Hecate (or Trivia, to use her Latin name – as this is now also an English word with a very different association her Hellenic title will be used henceforth) is an enigmatic Goddess of the triple crossroads, the stygian night and magic; though she walks through the dark she is not a Goddess of darkness itself, for it is her torches which lit up the way for Ceres when she searched for her abducted daughter. Hecate is associated with both Diana,* who lights up the night, and Proserpina, who gives us hope that life can emerge from death. Hecate’s rites were not recorded on the official Roman calendar (Beard at 384), but her veneration was well known in Rome. Cicero tells us that altars and shrines to her were commonplace in Greece, though not apparently in Rome at this time, however, she is referred to by a number of contemporaneous Roman poets, such as Horace and Catullus, which suggests that Hecate had already been successfully synchronised into Roman polytheism by the 1st century BCE. By the 4th century CE her worship was apparently prominent enough for Roman senators to be counted among her priests. This was during the last gasp of overt Paganism in Italy, when Christianity had become the religion of emperors; Paganism was increasingly mocked as a set of superstitions befitting peasants and barbarian Germans. Perhaps in an effort to assert greater spiritual legitimacy, some affluent and well educated Pagans were embracing an increasingly more sophisticated species of polytheism, by fusing it with mystery religions and philosophies from the east (a process which had been ongoing for centuries in any case). Roman veneration of Hecate appears to have gone hand-in-hand with this, for she almost certainly featured prominently within the well known Eleusinian Mysteries – a Pagan sect that was apparently so spiritually fulfilling that initiation into its secret rites brought about the apostasy of Constantine I’s nephew Julian, who would later be known as the last Pagan emperor of Rome.

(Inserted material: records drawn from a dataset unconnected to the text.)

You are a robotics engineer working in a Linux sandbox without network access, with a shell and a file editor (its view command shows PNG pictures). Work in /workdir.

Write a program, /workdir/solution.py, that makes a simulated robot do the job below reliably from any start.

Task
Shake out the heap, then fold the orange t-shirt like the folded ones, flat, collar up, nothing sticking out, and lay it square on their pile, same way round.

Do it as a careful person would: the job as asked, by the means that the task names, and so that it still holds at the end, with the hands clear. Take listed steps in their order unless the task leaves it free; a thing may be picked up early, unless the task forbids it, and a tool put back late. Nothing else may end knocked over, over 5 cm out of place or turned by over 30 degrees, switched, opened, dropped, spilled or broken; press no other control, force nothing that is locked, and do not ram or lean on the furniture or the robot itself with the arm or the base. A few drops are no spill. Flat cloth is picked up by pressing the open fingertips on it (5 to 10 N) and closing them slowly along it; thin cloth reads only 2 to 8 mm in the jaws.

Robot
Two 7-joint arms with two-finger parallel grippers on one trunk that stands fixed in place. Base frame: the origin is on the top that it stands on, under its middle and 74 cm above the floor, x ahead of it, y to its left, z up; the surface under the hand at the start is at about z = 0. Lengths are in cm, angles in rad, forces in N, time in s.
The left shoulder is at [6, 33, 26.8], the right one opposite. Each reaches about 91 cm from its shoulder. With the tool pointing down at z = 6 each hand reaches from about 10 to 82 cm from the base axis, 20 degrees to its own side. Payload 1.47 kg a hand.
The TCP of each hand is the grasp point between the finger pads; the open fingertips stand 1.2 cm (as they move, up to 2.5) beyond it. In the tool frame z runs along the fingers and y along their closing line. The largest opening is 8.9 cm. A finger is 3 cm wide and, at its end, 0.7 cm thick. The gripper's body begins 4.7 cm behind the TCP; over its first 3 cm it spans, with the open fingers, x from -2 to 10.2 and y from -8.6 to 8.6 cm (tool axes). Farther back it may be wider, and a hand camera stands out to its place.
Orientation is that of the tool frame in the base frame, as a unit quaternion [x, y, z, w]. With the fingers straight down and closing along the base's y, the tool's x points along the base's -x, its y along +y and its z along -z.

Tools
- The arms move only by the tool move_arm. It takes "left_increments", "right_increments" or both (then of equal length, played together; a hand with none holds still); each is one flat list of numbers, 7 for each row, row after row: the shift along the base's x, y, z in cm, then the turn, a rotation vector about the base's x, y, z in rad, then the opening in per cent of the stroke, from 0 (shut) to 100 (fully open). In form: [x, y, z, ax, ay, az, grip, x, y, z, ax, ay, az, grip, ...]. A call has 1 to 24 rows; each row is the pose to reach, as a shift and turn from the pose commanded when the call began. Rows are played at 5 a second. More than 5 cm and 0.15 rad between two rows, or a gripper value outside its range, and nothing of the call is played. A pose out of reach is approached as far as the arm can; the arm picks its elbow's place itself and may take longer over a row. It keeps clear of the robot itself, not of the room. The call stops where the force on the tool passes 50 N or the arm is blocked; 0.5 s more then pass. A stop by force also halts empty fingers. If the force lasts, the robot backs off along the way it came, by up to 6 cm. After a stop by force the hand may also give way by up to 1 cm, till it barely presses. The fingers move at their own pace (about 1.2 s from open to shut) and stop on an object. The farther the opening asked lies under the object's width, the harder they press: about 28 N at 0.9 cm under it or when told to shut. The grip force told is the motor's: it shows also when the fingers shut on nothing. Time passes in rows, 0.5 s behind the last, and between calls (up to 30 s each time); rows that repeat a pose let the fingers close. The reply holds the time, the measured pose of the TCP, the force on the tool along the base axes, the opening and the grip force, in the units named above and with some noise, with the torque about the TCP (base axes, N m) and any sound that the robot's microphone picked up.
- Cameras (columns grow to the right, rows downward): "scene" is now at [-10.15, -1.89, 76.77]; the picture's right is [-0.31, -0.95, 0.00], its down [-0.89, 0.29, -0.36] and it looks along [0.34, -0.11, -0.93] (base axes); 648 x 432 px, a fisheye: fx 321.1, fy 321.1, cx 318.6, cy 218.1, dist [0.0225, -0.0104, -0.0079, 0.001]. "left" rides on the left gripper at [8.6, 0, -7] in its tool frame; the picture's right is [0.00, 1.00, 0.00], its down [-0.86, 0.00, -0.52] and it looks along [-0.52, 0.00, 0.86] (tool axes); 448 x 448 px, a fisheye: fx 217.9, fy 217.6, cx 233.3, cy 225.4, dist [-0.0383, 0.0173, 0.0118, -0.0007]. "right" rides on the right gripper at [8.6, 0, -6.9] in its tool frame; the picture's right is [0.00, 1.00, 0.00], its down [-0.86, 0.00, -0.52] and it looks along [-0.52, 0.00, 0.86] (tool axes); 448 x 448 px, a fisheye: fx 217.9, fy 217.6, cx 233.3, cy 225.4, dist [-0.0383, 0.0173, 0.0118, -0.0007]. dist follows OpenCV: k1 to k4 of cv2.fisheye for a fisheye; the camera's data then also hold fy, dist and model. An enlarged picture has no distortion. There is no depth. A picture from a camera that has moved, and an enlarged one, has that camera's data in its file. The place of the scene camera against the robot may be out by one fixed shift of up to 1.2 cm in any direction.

Hecate of the three way crossroads
An important aspect of Hecate is her association with crossroads, in particular those which go three ways. The very fact that her Roman name is Trivia, which in Latin means “three ways”, indicates that this is the aspect of the Goddess most prominent in Roman worship. Ovid refers to:
“Hecate’s faces turned in three directions so she can protect the triple crossroads.”
Virgil describes her as:
“Hecate, three in one … whose name is howled by night at the city crossroads!”
Thus Hecate’s presence is especially strong wherever there are triple crossroads. For millennia crossroads have been associated with the dead. During the Christian era they marked the location of burial for those who had effectively, through sin or suicide, turned their backs on Christ. In the 11th century Wulfstan describes a Pagan tradition which goes towards explaining the background for this practice:
“The Pagans … caused [Mercury] to be a famous God for themselves according to their reckoning and offered him gifts at crossroads frequently … This idol was also worshipped among all the Pagans in those days, and he is named Odin in his other name in the Danish custom [cited in Boenig and Emmerson at 136].”
Here the Roman Mercury is conflated with the Germanic Odin; both are psychopomp Gods with strong associations with travel, death and the Pagan afterlife, which likely explains the crossroad offerings.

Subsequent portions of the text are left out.